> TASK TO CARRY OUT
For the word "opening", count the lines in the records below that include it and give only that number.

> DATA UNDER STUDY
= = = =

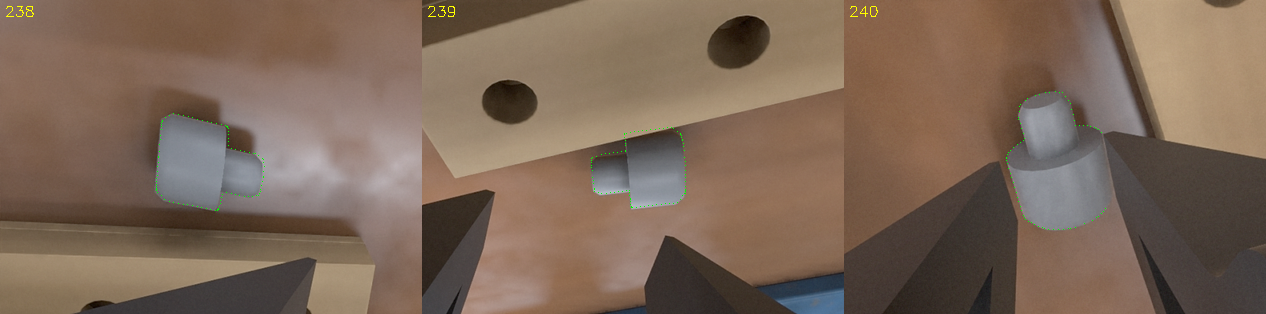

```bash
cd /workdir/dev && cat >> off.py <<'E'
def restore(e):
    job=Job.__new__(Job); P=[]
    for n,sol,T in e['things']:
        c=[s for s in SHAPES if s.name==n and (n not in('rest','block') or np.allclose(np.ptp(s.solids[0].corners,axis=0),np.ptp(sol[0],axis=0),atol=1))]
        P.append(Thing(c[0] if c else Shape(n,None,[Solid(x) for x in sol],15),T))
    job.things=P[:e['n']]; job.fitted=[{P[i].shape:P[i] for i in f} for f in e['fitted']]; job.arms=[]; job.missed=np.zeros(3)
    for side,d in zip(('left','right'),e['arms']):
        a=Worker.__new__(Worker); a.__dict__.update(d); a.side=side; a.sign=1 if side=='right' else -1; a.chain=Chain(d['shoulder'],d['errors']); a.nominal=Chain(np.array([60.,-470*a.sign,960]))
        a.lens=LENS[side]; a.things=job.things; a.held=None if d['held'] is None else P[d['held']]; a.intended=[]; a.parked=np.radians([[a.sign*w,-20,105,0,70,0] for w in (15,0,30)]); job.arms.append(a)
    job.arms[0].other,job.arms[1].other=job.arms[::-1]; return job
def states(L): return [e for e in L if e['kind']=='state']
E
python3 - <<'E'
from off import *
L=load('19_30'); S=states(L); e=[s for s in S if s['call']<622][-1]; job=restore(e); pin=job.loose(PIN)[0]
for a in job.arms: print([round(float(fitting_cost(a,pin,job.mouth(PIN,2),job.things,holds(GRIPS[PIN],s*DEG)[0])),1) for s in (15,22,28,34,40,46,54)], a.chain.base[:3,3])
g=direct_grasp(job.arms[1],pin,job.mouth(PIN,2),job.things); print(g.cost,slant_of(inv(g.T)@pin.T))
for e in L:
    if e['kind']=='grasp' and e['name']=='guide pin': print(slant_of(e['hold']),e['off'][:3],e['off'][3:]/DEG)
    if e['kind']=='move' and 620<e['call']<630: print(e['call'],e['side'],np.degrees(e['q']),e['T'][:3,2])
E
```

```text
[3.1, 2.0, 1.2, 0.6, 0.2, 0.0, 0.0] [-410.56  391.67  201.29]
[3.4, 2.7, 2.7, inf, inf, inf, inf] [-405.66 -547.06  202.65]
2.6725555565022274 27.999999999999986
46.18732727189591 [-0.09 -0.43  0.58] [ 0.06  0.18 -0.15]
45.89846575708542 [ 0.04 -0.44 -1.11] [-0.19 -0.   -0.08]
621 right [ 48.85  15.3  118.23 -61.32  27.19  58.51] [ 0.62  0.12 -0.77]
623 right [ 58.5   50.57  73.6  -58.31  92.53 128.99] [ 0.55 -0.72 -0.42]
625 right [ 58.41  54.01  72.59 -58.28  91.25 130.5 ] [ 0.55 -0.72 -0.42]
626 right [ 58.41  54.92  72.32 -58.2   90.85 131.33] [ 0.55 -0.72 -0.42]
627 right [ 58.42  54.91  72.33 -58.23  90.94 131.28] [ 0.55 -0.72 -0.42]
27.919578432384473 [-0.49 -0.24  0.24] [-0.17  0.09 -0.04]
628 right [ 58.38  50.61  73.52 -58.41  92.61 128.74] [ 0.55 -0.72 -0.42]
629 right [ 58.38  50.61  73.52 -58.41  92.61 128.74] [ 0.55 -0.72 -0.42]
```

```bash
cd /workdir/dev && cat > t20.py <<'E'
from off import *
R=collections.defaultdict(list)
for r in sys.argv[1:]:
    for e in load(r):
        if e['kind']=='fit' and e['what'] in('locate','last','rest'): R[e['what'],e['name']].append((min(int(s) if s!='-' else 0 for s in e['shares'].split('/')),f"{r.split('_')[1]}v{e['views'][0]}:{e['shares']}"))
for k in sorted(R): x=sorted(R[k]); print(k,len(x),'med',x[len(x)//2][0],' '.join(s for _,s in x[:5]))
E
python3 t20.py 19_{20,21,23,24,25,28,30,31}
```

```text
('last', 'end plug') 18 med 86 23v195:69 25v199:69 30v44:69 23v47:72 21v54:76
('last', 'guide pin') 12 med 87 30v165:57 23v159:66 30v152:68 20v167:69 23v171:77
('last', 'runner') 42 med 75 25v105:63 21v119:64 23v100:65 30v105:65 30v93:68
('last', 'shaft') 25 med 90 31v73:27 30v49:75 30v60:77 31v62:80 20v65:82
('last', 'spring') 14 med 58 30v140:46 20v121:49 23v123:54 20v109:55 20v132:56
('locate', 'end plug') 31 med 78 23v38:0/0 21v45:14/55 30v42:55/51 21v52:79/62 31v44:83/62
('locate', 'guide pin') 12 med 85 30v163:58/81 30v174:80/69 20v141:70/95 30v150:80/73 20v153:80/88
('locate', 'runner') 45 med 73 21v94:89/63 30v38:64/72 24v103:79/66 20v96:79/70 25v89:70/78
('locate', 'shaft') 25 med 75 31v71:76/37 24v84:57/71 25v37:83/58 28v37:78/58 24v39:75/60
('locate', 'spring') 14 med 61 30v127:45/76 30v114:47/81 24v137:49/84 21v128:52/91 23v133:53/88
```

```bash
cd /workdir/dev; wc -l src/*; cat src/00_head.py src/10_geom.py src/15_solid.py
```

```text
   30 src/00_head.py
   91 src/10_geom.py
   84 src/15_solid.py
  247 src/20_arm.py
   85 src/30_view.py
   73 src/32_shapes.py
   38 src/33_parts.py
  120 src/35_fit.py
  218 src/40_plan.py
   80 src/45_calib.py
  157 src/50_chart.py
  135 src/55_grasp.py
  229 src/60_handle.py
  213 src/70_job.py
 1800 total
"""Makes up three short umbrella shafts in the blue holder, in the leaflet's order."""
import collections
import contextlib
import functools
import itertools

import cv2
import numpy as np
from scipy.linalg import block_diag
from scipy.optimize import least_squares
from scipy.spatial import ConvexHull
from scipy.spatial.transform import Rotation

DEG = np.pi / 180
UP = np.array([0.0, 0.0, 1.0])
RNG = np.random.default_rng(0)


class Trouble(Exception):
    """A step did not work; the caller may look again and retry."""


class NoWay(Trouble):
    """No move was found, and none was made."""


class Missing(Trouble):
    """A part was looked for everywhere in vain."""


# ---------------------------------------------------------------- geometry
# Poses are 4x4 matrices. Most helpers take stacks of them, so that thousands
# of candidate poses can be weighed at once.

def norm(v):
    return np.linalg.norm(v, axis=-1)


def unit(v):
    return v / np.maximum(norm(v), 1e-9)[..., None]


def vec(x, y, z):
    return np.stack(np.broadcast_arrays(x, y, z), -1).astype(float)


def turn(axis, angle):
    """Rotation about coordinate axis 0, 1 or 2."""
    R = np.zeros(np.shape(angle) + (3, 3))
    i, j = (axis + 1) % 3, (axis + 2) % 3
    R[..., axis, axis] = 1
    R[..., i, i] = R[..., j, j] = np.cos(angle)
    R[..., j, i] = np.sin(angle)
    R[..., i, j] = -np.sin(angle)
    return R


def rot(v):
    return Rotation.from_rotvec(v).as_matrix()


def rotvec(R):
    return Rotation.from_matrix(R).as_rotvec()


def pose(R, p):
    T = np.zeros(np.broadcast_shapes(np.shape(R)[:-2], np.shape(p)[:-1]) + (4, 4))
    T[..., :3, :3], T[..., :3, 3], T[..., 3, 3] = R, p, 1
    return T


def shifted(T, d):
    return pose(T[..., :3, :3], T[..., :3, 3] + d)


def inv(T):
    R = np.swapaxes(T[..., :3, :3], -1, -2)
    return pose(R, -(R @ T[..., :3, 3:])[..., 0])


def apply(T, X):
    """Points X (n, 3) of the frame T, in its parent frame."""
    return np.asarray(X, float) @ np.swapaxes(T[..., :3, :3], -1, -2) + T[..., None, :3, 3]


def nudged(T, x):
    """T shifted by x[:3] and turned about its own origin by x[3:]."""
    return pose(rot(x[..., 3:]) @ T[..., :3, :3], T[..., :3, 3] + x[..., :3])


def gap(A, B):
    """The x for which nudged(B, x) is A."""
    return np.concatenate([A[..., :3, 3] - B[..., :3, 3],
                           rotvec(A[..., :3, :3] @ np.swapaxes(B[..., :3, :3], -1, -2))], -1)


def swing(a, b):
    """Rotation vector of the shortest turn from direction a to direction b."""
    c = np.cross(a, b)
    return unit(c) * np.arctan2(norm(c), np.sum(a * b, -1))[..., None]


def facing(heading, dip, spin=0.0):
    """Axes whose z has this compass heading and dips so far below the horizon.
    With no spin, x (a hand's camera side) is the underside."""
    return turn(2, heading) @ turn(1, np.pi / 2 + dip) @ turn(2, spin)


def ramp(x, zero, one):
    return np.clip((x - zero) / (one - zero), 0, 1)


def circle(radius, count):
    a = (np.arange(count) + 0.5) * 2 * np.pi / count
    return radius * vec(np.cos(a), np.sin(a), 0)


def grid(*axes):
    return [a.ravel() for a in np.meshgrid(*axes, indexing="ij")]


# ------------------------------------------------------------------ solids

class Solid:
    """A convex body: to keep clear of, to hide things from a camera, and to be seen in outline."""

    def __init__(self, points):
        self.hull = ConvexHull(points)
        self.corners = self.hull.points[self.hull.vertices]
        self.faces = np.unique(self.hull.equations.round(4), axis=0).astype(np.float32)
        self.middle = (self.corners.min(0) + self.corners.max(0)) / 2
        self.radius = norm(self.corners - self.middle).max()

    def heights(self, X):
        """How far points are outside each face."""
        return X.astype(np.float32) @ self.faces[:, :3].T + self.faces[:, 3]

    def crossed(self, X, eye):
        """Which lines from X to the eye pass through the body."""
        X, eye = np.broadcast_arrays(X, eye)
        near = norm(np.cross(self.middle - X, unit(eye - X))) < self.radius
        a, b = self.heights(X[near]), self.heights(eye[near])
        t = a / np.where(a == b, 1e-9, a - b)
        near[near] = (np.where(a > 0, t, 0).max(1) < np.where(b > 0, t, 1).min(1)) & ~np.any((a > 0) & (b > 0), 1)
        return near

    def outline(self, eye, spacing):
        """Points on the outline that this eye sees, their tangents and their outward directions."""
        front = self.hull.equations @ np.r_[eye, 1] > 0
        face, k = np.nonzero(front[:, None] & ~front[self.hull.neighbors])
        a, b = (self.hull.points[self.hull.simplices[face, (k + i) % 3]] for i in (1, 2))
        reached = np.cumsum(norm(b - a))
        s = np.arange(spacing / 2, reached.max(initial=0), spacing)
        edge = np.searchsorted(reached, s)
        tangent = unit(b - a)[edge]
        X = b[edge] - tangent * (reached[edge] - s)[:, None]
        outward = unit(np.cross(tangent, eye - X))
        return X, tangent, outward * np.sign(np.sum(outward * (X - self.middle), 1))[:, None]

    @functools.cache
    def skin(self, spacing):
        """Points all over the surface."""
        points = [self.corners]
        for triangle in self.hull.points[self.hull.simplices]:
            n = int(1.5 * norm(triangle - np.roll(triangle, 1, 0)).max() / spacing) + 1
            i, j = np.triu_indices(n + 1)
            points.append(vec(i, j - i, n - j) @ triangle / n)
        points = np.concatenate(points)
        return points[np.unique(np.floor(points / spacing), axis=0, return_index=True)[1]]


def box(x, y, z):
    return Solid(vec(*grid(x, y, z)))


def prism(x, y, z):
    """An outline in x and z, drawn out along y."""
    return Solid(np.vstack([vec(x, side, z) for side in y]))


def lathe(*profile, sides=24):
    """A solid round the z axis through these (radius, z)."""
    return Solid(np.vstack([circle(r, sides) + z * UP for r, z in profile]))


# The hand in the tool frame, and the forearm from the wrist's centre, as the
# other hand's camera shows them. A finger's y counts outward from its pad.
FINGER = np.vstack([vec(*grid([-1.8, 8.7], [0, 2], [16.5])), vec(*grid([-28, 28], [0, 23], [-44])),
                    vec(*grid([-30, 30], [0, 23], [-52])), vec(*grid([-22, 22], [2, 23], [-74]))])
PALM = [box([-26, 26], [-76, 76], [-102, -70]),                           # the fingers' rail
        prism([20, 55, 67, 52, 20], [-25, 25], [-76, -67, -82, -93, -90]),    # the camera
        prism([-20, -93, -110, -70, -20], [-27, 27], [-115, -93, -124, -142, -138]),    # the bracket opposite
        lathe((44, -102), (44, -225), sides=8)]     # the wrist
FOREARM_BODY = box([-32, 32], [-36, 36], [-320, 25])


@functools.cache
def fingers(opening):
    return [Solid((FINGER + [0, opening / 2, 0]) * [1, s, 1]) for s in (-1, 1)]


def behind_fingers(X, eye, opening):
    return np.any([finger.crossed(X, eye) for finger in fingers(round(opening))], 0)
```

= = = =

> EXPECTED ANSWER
4